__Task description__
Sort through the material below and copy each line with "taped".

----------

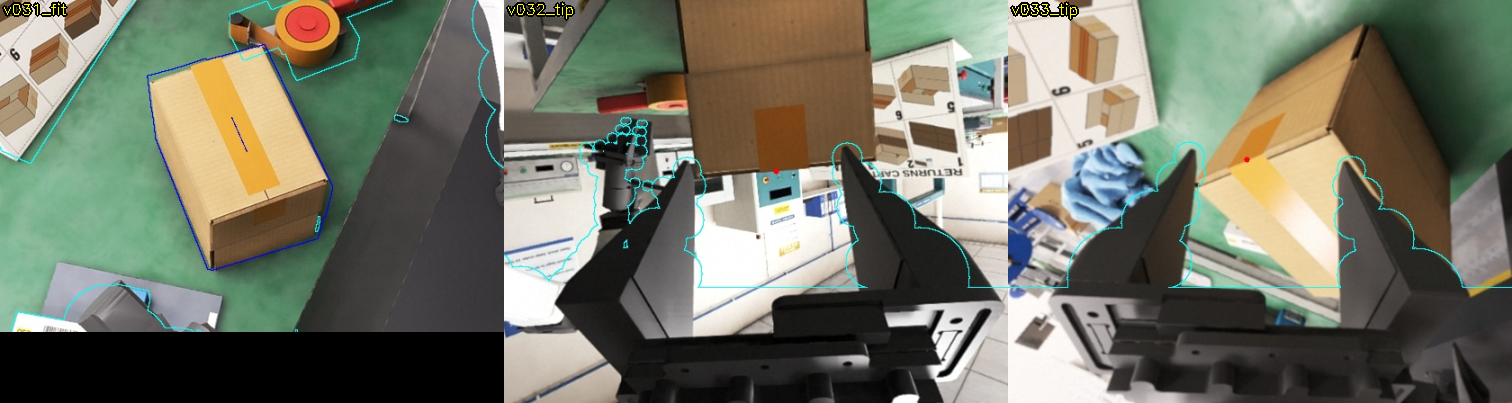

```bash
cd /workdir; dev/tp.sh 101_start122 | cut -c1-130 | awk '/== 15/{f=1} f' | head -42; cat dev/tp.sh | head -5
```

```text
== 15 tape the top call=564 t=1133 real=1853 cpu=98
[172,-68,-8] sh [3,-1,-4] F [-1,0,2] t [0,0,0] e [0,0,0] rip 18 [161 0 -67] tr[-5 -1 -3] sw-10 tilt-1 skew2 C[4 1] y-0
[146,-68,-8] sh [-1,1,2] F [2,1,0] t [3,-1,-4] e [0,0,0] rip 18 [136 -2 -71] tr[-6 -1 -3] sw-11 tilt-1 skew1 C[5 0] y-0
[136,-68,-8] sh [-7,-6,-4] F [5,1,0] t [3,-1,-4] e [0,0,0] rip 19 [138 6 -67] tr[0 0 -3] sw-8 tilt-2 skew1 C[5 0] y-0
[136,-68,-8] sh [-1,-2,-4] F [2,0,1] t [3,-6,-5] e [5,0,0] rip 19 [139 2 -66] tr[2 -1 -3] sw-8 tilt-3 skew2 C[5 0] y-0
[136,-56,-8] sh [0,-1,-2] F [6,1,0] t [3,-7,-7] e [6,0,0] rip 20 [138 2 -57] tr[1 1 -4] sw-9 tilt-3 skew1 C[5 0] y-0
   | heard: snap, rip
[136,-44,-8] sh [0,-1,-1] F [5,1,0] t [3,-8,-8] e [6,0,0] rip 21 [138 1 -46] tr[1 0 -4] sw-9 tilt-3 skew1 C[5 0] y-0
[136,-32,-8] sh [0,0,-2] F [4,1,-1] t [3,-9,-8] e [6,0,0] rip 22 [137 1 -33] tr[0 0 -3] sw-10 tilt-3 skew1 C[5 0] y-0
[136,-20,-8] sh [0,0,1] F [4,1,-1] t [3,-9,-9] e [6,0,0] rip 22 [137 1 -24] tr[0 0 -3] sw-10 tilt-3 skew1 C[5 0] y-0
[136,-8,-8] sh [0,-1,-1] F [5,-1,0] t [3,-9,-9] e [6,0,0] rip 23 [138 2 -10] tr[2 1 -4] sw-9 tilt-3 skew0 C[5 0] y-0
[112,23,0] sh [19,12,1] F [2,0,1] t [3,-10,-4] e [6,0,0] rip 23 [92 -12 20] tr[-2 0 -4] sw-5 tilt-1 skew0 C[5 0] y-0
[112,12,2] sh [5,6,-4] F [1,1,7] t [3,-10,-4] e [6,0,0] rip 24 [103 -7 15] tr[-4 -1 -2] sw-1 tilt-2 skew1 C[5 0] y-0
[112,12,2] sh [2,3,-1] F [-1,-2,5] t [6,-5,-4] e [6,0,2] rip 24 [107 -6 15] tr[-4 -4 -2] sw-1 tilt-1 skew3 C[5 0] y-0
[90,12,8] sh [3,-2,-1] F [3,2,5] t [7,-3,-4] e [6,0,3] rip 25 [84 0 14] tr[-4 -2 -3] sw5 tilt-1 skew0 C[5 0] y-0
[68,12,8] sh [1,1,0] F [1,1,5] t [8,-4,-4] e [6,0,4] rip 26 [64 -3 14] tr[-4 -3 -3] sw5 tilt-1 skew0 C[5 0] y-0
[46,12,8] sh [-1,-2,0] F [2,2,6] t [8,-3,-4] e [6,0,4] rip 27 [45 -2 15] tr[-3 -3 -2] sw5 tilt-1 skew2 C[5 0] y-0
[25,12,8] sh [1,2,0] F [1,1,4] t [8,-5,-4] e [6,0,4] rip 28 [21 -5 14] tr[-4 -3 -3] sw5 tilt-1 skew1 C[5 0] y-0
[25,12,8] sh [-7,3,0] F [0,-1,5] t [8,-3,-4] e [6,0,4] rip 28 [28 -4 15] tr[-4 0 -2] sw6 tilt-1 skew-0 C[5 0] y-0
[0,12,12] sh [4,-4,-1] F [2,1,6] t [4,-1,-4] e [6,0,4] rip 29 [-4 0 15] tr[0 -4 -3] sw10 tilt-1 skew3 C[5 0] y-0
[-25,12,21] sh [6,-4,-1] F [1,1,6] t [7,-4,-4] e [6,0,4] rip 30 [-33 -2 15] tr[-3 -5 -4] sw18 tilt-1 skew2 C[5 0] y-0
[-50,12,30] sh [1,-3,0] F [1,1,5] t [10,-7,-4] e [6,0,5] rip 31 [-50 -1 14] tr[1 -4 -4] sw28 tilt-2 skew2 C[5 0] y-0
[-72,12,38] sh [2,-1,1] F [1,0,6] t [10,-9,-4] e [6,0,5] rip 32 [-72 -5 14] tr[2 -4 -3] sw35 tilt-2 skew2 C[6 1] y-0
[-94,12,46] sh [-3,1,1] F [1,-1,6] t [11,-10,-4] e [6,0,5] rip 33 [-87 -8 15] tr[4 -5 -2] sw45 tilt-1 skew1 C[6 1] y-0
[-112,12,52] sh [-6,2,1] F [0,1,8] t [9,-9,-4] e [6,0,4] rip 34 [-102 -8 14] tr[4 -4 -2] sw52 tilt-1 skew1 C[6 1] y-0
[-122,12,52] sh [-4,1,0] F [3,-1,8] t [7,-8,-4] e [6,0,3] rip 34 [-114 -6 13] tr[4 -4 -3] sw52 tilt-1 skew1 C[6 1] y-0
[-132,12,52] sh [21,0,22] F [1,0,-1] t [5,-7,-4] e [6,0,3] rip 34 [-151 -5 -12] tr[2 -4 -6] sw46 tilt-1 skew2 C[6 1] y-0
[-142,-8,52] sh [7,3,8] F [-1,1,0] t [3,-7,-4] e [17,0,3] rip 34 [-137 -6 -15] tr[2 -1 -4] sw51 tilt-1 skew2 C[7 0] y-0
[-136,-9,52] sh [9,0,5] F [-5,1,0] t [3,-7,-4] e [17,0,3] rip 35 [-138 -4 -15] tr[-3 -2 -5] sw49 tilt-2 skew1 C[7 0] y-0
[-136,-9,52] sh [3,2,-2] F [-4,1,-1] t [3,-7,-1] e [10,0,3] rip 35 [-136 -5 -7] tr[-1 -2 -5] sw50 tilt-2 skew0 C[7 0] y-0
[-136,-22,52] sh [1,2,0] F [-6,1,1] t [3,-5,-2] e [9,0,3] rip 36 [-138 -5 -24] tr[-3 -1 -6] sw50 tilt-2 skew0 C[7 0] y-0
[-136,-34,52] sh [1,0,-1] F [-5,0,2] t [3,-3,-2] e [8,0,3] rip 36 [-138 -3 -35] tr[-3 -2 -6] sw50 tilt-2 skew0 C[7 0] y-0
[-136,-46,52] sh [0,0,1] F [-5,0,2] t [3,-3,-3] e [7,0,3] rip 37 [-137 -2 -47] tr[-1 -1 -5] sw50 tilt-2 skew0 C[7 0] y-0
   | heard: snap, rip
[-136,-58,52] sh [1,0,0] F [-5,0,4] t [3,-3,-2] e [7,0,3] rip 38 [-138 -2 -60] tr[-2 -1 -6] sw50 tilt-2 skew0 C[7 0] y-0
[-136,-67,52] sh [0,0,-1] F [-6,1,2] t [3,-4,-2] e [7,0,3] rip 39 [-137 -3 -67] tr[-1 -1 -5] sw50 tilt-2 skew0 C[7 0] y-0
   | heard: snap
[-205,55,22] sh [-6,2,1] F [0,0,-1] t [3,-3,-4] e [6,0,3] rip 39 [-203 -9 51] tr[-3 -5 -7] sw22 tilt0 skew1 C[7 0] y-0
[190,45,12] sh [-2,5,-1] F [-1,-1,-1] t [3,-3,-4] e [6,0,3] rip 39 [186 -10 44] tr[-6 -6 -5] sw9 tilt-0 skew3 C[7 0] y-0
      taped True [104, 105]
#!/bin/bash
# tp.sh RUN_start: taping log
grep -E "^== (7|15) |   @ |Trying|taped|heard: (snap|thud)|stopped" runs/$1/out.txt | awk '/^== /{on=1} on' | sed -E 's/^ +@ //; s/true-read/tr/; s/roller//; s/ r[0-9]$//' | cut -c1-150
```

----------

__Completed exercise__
      taped True [104, 105]
grep -E "^== (7|15) |   @ |Trying|taped|heard: (snap|thud)|stopped" runs/$1/out.txt | awk '/^== /{on=1} on' | sed -E 's/^ +@ //; s/true-read/tr/; s/roller//; s/ r[0-9]$//' | cut -c1-150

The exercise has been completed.